CHARLOTTE, NC — Practice models in which patients pay directly for physician services without insurance company involvement certainly offer financial advantages to physicians. But do they foster better health care?
Dr. Brian Forrest, medical director of Access Healthcare, a direct-pay primary care practice in Apex, NC, contends that they do.
With 10 years’ experience running an independent direct-pay practice, Dr. Forrest is among the leaders in the emerging movement of physicians who’ve opted to work outside the framework of insurance-controlled primary care. He holds that by eliminating the costly overhead and paperwork burden imposed by insurance plans, doctors can provide better care at lower cost, while preserving their own health and well-being.
Speaking at Holistic Primary Care’s second annual Heal Thy Practice: Transforming Primary Care conference, Dr. Forrest shared clinical outcomes data from his practice, which represents about 6,000 patients total, including many individuals who do not have health insurance.

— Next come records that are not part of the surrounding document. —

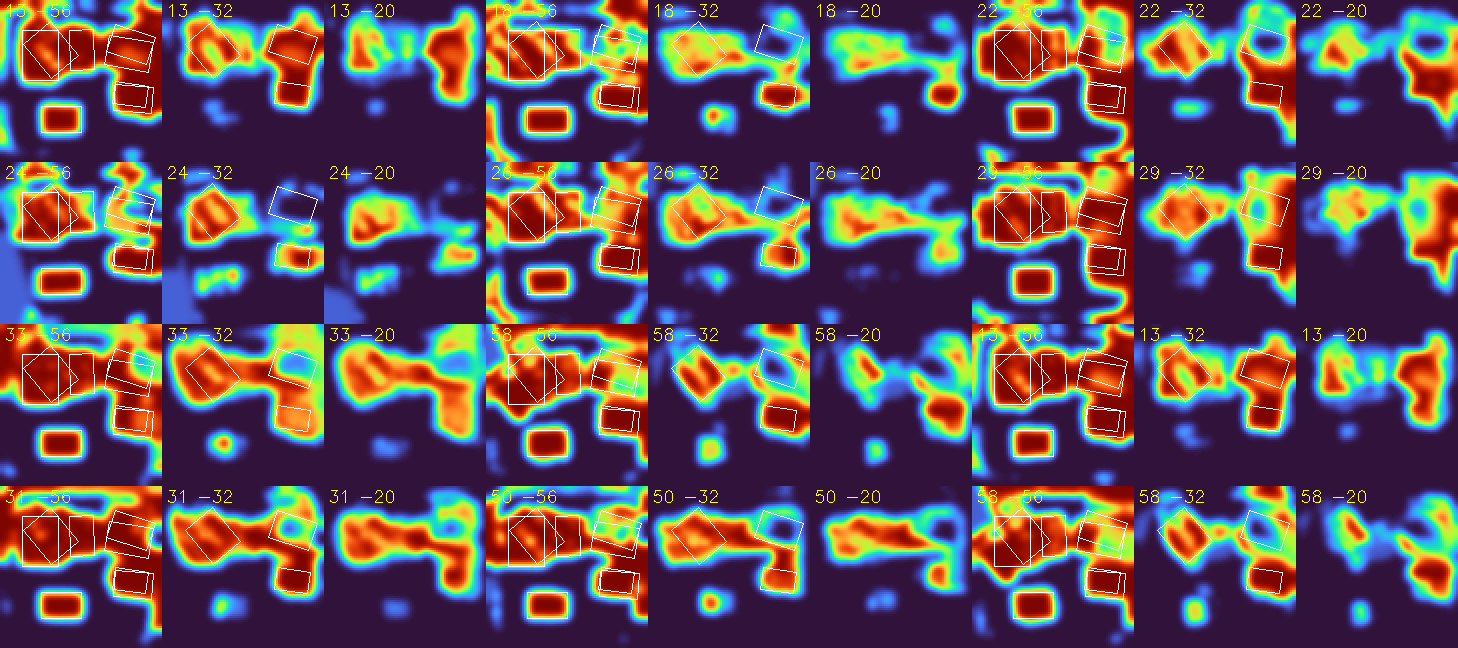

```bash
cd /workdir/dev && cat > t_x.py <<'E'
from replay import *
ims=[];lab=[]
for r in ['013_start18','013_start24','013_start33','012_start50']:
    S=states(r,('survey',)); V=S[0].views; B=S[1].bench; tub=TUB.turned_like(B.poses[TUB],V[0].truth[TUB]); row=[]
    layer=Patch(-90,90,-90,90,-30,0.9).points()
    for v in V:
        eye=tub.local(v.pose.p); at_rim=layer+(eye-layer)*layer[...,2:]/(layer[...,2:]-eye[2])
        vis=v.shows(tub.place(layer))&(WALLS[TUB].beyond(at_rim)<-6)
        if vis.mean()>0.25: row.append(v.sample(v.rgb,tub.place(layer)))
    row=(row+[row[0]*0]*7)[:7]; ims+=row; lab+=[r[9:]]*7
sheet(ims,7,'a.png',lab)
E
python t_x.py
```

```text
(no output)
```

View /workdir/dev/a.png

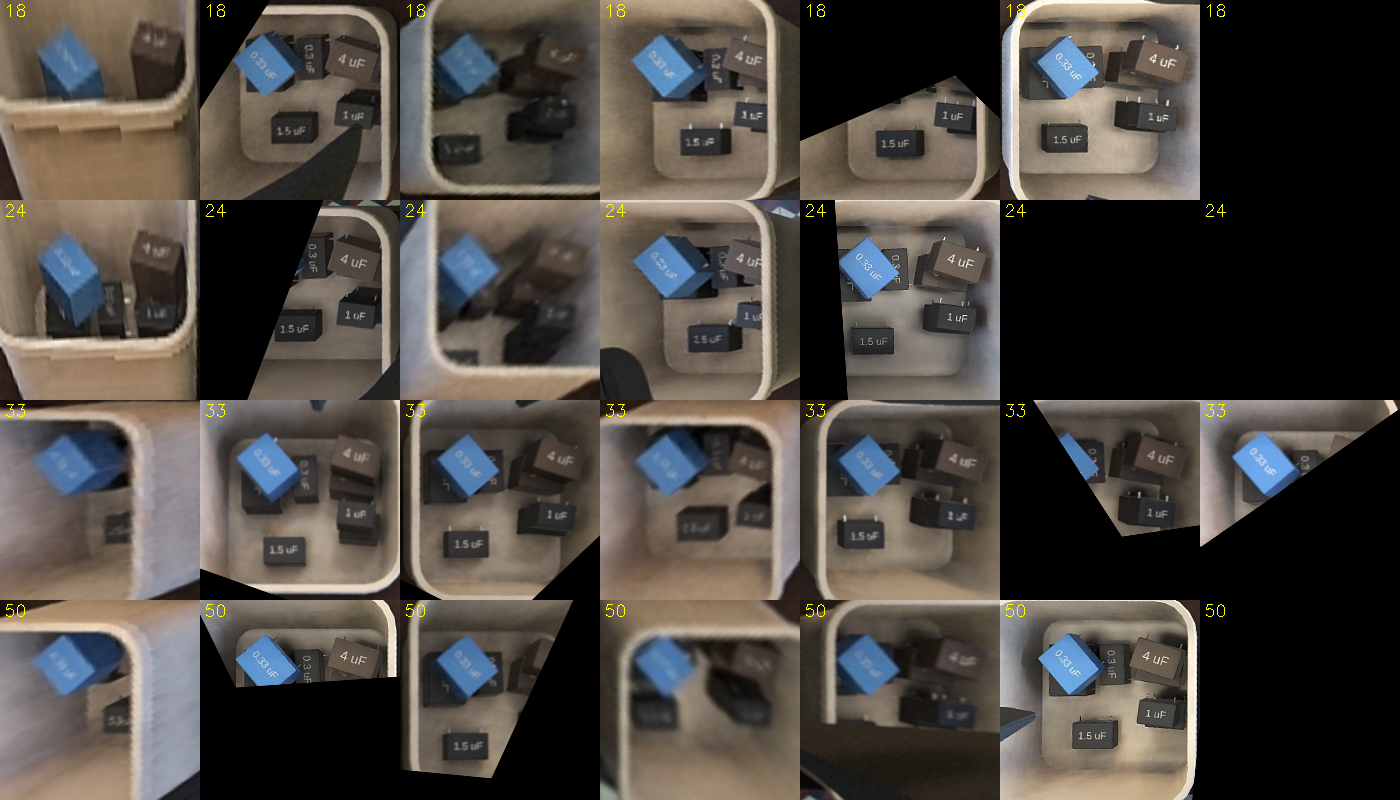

“Our patient population is severely high-risk initially, due to the high number of uninsured that come in. The average systolic blood pressure among my new patients is 192 mmHg. The average hemoglobin A1C is 11.9%, and the average LDL is 173 mg/dl.” The patients at Access Health are hardly a “worried well” luxury service crowd; many are people with modest means and significant chronic disease burdens.
An independent audit of patients in Dr. Forrest’s practice for 6 months indicates that the concentrated attention and stronger practitioner-patient relationship fostered by a direct-pay model can modify the risk profile fairly quickly.
After 6 months as members of Access Healthcare, the patients showed an average LDL of 92 mg/dl. The average A1C was down to 6.3%. During a period of 8 years, there has only been 1 fatal stroke among Dr. Forrest’s patients, and this was in a patient who stopped taking the prescribed medications.
There have been no fatal myocardial infarctions and only two nonfatal MI’s during the 8-year period. Access Healthcare patients average less than 4 hospitalizations per 1,000 patients per year.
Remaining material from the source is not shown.